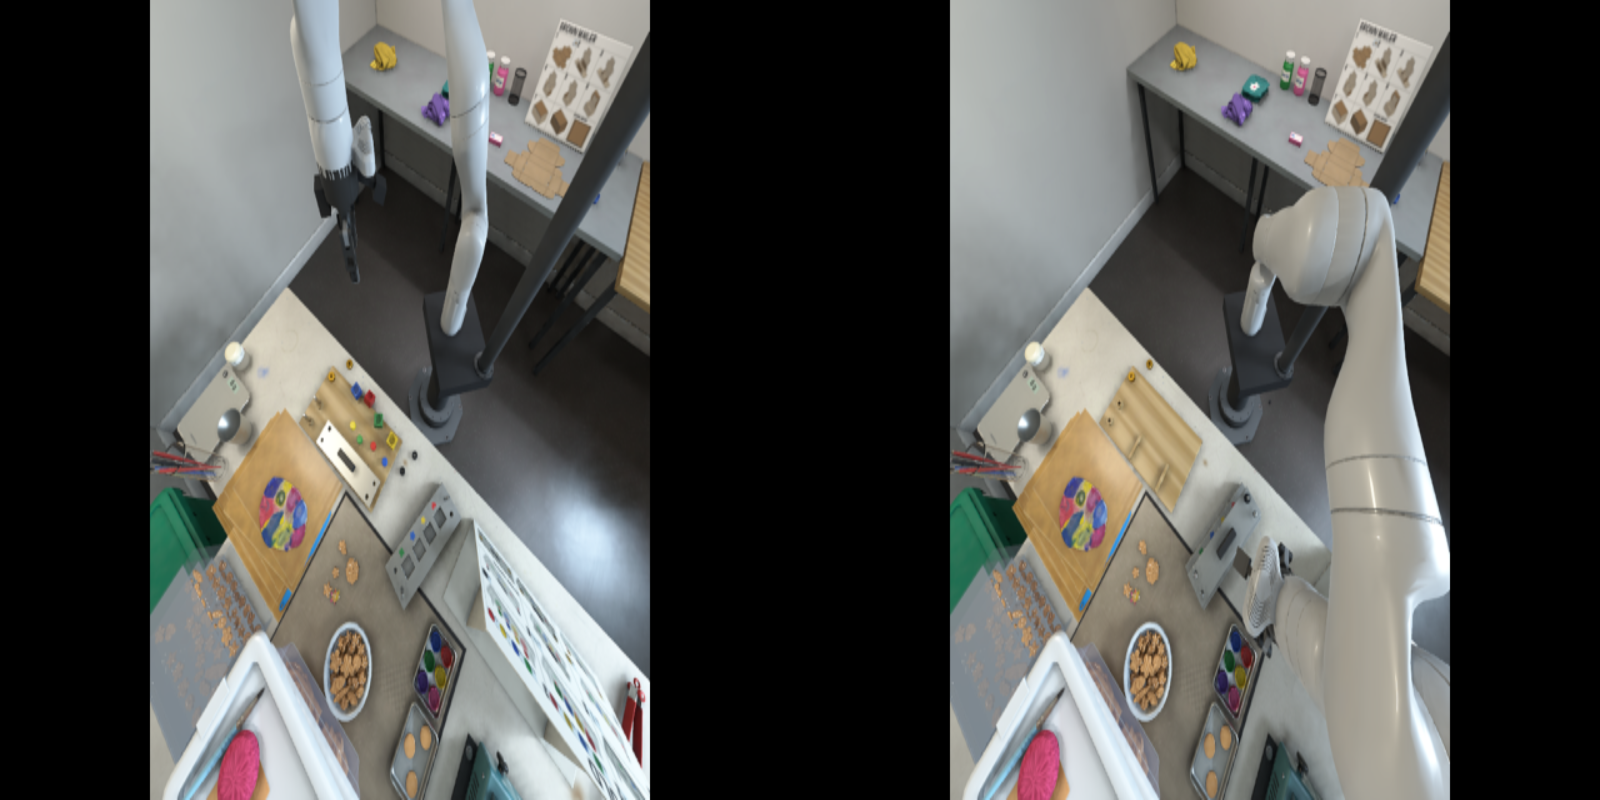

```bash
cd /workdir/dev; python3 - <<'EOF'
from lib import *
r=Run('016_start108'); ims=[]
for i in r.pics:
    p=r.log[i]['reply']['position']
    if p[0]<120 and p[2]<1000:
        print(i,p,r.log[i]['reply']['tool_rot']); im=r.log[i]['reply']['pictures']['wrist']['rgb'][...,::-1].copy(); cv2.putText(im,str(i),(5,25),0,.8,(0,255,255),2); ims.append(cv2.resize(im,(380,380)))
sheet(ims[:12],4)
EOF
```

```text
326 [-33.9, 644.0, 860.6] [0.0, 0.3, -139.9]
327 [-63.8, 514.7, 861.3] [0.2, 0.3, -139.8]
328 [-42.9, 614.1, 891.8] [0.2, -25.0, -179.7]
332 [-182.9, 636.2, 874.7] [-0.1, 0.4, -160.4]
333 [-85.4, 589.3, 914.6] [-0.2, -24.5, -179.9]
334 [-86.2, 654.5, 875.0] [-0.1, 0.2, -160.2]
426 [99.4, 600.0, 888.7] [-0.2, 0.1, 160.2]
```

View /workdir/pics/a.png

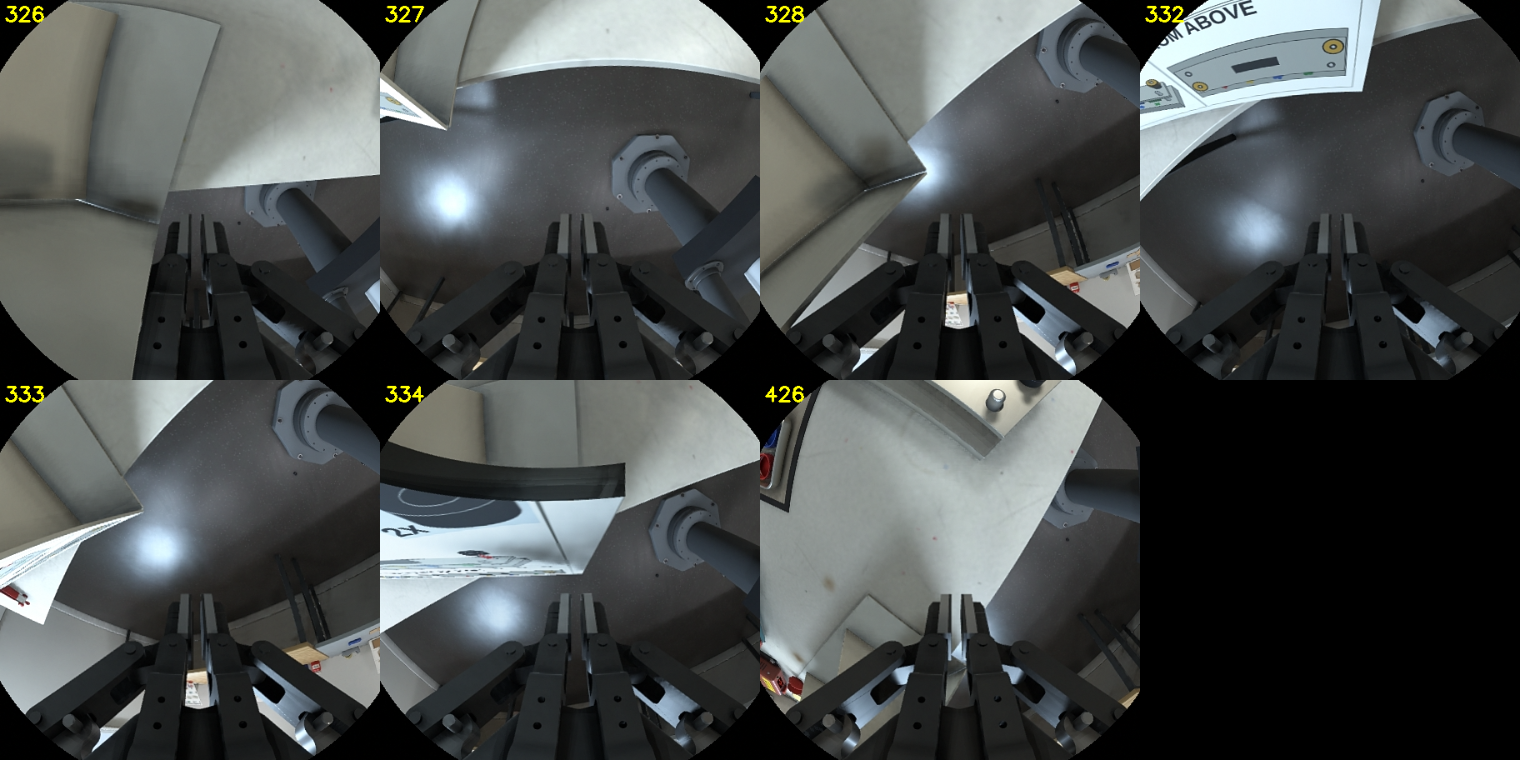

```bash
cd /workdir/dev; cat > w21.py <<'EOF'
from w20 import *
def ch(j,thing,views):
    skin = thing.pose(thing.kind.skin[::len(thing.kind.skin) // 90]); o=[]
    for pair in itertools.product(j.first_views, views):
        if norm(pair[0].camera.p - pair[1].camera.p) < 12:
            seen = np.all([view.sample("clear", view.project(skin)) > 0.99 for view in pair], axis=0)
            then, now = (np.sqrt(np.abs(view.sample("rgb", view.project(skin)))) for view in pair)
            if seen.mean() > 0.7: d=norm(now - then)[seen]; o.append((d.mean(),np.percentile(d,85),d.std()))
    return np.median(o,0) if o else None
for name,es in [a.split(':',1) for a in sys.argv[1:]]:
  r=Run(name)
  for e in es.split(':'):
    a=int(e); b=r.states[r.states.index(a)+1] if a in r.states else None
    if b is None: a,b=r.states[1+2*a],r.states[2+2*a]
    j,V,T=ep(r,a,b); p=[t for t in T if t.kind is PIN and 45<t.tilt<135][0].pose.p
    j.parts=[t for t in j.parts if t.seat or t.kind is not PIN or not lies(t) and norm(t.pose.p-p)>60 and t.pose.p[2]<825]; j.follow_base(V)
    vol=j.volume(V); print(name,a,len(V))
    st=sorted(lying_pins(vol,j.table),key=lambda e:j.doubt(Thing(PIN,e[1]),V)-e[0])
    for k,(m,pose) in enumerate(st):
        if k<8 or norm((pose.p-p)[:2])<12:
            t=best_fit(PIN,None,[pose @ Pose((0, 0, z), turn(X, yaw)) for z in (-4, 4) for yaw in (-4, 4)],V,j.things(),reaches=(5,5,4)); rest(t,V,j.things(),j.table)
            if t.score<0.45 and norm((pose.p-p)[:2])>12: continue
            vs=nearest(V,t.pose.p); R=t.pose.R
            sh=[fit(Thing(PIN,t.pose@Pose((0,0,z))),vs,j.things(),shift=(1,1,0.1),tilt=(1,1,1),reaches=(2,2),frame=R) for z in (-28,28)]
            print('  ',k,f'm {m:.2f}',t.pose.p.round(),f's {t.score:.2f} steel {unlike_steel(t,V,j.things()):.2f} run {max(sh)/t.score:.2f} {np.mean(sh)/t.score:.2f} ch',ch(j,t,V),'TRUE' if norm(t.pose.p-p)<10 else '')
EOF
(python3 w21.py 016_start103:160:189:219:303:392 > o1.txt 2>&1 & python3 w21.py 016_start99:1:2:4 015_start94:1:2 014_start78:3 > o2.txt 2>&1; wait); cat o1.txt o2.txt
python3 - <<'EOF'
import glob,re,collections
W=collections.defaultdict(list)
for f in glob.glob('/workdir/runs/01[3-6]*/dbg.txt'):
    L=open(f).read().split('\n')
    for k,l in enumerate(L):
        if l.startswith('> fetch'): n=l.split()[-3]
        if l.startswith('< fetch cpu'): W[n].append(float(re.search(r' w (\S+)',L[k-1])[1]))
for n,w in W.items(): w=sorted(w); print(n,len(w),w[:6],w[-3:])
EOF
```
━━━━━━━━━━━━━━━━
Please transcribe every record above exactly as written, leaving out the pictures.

```bash
cd /workdir/dev; python3 - <<'EOF'
from lib import *
r=Run('016_start108'); ims=[]
for i in r.pics:
    p=r.log[i]['reply']['position']
    if p[0]<120 and p[2]<1000:
        print(i,p,r.log[i]['reply']['tool_rot']); im=r.log[i]['reply']['pictures']['wrist']['rgb'][...,::-1].copy(); cv2.putText(im,str(i),(5,25),0,.8,(0,255,255),2); ims.append(cv2.resize(im,(380,380)))
sheet(ims[:12],4)
EOF
```

```text
326 [-33.9, 644.0, 860.6] [0.0, 0.3, -139.9]
327 [-63.8, 514.7, 861.3] [0.2, 0.3, -139.8]
328 [-42.9, 614.1, 891.8] [0.2, -25.0, -179.7]
332 [-182.9, 636.2, 874.7] [-0.1, 0.4, -160.4]
333 [-85.4, 589.3, 914.6] [-0.2, -24.5, -179.9]
334 [-86.2, 654.5, 875.0] [-0.1, 0.2, -160.2]
426 [99.4, 600.0, 888.7] [-0.2, 0.1, 160.2]
```

View /workdir/pics/a.png


```bash
cd /workdir/dev; cat > w21.py <<'EOF'
from w20 import *
def ch(j,thing,views):
    skin = thing.pose(thing.kind.skin[::len(thing.kind.skin) // 90]); o=[]
    for pair in itertools.product(j.first_views, views):
        if norm(pair[0].camera.p - pair[1].camera.p) < 12:
            seen = np.all([view.sample("clear", view.project(skin)) > 0.99 for view in pair], axis=0)
            then, now = (np.sqrt(np.abs(view.sample("rgb", view.project(skin)))) for view in pair)
            if seen.mean() > 0.7: d=norm(now - then)[seen]; o.append((d.mean(),np.percentile(d,85),d.std()))
    return np.median(o,0) if o else None
for name,es in [a.split(':',1) for a in sys.argv[1:]]:
  r=Run(name)
  for e in es.split(':'):
    a=int(e); b=r.states[r.states.index(a)+1] if a in r.states else None
    if b is None: a,b=r.states[1+2*a],r.states[2+2*a]
    j,V,T=ep(r,a,b); p=[t for t in T if t.kind is PIN and 45<t.tilt<135][0].pose.p
    j.parts=[t for t in j.parts if t.seat or t.kind is not PIN or not lies(t) and norm(t.pose.p-p)>60 and t.pose.p[2]<825]; j.follow_base(V)
    vol=j.volume(V); print(name,a,len(V))
    st=sorted(lying_pins(vol,j.table),key=lambda e:j.doubt(Thing(PIN,e[1]),V)-e[0])
    for k,(m,pose) in enumerate(st):
        if k<8 or norm((pose.p-p)[:2])<12:
            t=best_fit(PIN,None,[pose @ Pose((0, 0, z), turn(X, yaw)) for z in (-4, 4) for yaw in (-4, 4)],V,j.things(),reaches=(5,5,4)); rest(t,V,j.things(),j.table)
            if t.score<0.45 and norm((pose.p-p)[:2])>12: continue
            vs=nearest(V,t.pose.p); R=t.pose.R
            sh=[fit(Thing(PIN,t.pose@Pose((0,0,z))),vs,j.things(),shift=(1,1,0.1),tilt=(1,1,1),reaches=(2,2),frame=R) for z in (-28,28)]
            print('  ',k,f'm {m:.2f}',t.pose.p.round(),f's {t.score:.2f} steel {unlike_steel(t,V,j.things()):.2f} run {max(sh)/t.score:.2f} {np.mean(sh)/t.score:.2f} ch',ch(j,t,V),'TRUE' if norm(t.pose.p-p)<10 else '')
EOF
(python3 w21.py 016_start103:160:189:219:303:392 > o1.txt 2>&1 & python3 w21.py 016_start99:1:2:4 015_start94:1:2 014_start78:3 > o2.txt 2>&1; wait); cat o1.txt o2.txt
python3 - <<'EOF'
import glob,re,collections
W=collections.defaultdict(list)
for f in glob.glob('/workdir/runs/01[3-6]*/dbg.txt'):
    L=open(f).read().split('\n')
    for k,l in enumerate(L):
        if l.startswith('> fetch'): n=l.split()[-3]
        if l.startswith('< fetch cpu'): W[n].append(float(re.search(r' w (\S+)',L[k-1])[1]))
for n,w in W.items(): w=sorted(w); print(n,len(w),w[:6],w[-3:])
EOF
```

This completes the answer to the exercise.